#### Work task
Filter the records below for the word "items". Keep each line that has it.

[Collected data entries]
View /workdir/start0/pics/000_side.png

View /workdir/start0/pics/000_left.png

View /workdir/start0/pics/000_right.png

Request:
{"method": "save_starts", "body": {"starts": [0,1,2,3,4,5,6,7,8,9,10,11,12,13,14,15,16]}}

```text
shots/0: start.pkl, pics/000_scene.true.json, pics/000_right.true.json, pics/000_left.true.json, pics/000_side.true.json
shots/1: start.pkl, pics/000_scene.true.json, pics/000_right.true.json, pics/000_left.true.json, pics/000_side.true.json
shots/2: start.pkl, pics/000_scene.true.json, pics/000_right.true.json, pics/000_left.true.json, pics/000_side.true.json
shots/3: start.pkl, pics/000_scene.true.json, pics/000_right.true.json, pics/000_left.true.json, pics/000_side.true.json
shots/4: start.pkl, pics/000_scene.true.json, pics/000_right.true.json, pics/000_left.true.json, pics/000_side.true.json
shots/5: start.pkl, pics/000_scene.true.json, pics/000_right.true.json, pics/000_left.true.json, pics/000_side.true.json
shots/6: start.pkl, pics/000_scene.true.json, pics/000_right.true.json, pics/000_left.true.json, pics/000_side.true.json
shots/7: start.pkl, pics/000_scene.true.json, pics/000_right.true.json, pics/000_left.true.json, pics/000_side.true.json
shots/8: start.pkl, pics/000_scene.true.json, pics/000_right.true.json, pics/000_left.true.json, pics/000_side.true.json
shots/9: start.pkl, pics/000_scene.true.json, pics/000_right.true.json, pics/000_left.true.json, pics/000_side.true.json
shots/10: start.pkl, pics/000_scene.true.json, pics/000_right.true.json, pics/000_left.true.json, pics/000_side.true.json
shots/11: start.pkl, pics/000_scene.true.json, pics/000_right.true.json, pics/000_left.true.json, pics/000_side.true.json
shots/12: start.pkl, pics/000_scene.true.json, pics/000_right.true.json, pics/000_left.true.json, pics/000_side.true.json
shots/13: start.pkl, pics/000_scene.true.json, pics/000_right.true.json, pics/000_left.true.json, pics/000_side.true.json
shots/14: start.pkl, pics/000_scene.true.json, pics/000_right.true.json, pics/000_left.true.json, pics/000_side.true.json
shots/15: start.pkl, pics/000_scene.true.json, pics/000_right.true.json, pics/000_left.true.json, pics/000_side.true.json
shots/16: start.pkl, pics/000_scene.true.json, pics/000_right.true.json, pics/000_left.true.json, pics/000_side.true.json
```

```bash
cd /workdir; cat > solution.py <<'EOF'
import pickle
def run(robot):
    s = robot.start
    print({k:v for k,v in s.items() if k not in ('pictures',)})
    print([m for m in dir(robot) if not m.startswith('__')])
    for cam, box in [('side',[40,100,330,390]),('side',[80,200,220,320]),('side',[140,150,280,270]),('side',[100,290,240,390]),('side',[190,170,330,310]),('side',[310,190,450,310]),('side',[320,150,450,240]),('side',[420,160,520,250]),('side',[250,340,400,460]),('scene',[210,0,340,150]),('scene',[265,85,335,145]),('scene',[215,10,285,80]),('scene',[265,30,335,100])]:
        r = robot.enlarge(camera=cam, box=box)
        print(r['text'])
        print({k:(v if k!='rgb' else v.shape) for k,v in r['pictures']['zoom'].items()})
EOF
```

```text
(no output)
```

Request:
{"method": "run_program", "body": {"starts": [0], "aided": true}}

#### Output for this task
    print({k:v for k,v in s.items() if k not in ('pictures',)})
        print({k:(v if k!='rgb' else v.shape) for k,v in r['pictures']['zoom'].items()})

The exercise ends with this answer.